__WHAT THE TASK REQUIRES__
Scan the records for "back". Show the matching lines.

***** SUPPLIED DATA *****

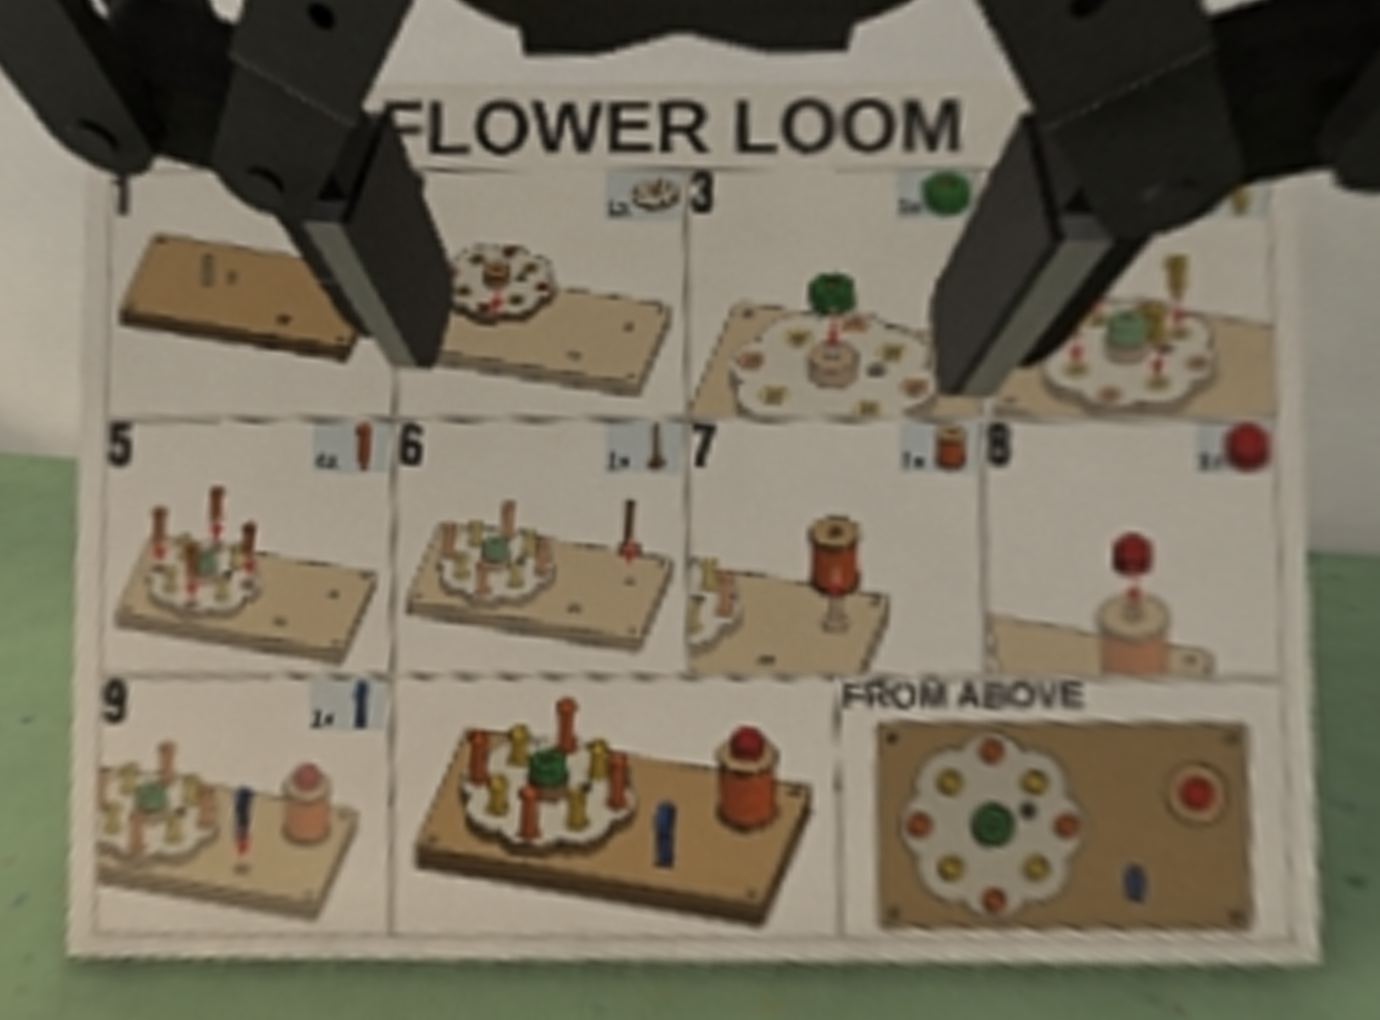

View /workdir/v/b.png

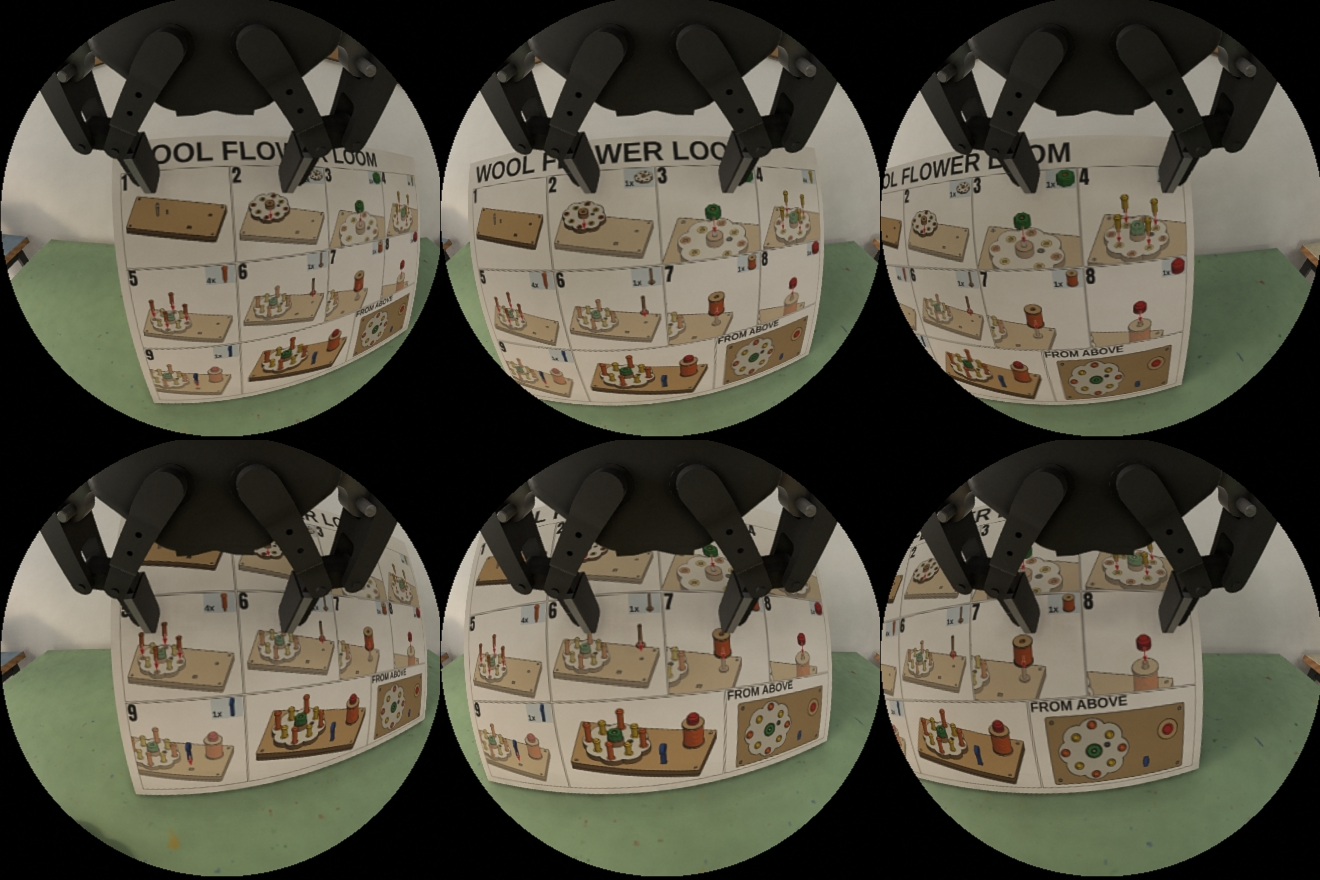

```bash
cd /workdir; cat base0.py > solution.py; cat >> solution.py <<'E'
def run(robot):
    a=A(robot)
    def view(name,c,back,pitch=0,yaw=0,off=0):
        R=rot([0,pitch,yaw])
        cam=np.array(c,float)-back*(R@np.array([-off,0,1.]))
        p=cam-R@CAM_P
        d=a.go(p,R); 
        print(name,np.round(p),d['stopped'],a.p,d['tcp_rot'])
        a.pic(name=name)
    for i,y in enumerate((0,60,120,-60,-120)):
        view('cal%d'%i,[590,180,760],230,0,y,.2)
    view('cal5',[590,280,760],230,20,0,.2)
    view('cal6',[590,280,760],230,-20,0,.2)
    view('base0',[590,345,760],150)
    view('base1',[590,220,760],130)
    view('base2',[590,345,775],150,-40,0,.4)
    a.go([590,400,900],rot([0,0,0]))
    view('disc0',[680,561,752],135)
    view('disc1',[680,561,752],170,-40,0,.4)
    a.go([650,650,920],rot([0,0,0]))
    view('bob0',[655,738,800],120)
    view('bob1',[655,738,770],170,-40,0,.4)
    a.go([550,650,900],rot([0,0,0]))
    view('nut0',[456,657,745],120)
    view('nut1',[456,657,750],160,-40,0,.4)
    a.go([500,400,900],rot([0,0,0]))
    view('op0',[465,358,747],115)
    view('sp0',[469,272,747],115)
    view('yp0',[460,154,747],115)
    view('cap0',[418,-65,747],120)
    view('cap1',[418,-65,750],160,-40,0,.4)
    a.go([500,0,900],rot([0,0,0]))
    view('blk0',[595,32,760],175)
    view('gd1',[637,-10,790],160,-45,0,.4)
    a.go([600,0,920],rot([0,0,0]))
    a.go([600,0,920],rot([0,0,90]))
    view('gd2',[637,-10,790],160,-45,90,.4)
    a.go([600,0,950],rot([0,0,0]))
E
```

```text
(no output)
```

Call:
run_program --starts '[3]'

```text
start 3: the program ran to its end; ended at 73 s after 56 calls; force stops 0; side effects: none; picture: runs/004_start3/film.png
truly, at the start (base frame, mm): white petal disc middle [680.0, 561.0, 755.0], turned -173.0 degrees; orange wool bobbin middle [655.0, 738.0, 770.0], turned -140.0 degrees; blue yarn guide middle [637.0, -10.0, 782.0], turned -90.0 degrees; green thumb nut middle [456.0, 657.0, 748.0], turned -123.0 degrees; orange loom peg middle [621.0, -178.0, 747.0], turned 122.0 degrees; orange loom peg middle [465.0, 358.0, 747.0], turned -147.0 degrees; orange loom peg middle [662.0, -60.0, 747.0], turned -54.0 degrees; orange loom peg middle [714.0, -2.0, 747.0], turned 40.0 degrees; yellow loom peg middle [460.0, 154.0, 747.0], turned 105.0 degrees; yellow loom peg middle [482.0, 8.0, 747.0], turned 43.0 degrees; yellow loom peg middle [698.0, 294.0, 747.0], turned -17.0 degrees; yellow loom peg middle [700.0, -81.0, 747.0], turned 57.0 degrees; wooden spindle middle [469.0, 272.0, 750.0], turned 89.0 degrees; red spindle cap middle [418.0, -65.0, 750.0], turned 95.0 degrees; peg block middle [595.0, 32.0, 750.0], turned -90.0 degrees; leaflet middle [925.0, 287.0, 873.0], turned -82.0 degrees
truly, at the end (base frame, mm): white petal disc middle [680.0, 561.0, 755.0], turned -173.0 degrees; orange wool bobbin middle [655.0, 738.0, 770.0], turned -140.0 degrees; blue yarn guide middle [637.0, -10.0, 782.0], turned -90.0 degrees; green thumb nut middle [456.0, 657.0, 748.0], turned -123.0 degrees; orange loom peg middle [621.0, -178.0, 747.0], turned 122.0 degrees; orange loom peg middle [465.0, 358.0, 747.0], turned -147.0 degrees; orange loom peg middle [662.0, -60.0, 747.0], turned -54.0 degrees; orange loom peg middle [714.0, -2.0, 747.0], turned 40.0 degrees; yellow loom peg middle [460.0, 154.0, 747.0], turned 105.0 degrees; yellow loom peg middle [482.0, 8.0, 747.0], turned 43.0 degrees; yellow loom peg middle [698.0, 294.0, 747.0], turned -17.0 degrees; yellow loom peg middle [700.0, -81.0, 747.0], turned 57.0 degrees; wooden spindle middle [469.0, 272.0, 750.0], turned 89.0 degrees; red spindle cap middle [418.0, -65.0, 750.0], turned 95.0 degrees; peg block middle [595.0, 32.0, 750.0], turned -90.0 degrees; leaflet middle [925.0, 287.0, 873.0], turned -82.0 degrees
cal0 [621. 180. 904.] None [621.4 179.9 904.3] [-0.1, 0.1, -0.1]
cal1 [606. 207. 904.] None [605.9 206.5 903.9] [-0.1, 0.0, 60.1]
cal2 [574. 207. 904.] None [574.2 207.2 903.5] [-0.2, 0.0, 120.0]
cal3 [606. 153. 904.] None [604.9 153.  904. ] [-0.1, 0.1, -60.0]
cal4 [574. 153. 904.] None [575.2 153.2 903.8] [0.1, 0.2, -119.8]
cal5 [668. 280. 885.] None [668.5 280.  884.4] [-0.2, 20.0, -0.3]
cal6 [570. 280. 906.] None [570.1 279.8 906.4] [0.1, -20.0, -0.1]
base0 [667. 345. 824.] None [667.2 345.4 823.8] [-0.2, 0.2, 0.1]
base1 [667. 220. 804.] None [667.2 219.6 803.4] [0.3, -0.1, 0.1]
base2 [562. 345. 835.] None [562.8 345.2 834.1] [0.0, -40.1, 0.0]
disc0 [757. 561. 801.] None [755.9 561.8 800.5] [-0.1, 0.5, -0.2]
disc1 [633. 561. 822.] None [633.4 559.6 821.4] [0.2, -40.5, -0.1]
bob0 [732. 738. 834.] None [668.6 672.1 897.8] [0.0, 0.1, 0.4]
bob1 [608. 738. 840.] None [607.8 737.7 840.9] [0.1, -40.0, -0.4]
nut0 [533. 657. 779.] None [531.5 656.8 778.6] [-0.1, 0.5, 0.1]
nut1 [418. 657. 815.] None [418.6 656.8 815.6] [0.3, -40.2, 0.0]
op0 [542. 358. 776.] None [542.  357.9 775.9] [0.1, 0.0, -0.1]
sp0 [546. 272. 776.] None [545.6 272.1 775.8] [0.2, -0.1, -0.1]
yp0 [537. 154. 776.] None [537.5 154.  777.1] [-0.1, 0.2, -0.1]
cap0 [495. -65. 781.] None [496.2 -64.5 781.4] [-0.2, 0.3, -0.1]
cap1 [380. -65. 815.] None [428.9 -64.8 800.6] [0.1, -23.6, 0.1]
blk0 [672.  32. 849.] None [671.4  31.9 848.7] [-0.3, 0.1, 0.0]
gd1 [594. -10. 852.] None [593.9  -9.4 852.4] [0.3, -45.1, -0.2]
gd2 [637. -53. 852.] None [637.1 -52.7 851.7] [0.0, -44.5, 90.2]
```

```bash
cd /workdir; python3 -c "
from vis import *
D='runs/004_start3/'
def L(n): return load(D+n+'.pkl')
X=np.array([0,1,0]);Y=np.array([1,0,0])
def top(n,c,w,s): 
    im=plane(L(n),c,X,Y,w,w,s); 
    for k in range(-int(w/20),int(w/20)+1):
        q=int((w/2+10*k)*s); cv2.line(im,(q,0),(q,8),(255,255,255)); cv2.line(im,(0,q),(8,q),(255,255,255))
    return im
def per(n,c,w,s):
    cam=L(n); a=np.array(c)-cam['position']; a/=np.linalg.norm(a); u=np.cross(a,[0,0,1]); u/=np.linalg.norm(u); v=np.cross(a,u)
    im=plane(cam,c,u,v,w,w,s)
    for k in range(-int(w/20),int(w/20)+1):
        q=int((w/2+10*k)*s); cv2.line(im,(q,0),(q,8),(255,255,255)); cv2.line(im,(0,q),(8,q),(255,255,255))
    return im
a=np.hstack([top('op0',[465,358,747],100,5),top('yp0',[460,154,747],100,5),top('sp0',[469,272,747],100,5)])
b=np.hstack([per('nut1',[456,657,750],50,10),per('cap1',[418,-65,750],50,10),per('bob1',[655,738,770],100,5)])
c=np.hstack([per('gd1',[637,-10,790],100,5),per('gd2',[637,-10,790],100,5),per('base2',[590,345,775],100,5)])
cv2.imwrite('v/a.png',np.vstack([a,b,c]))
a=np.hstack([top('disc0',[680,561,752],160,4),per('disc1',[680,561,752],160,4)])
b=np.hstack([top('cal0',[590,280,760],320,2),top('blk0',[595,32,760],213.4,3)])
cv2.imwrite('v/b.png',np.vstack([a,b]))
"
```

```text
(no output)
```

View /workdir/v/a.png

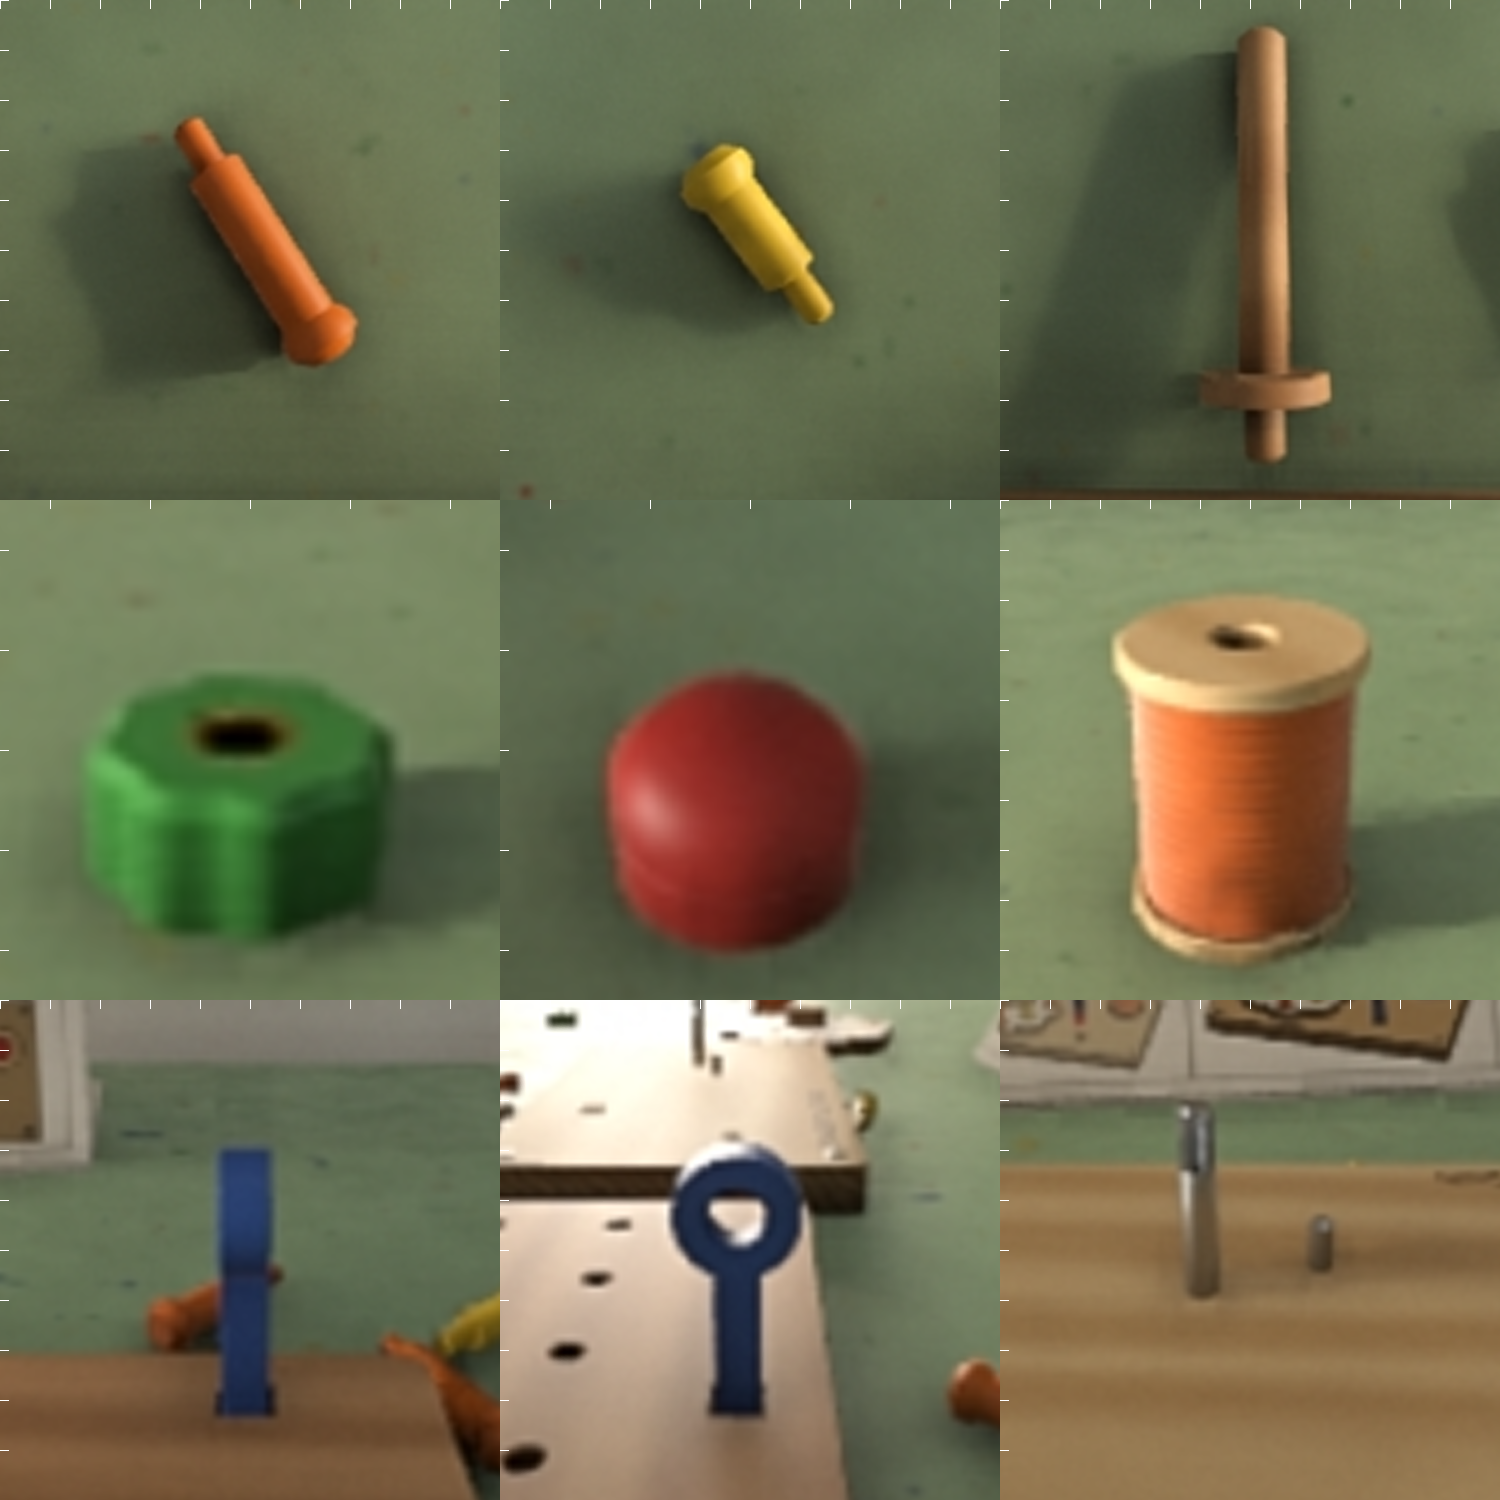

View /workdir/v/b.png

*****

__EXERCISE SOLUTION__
    def view(name,c,back,pitch=0,yaw=0,off=0):
        cam=np.array(c,float)-back*(R@np.array([-off,0,1.]))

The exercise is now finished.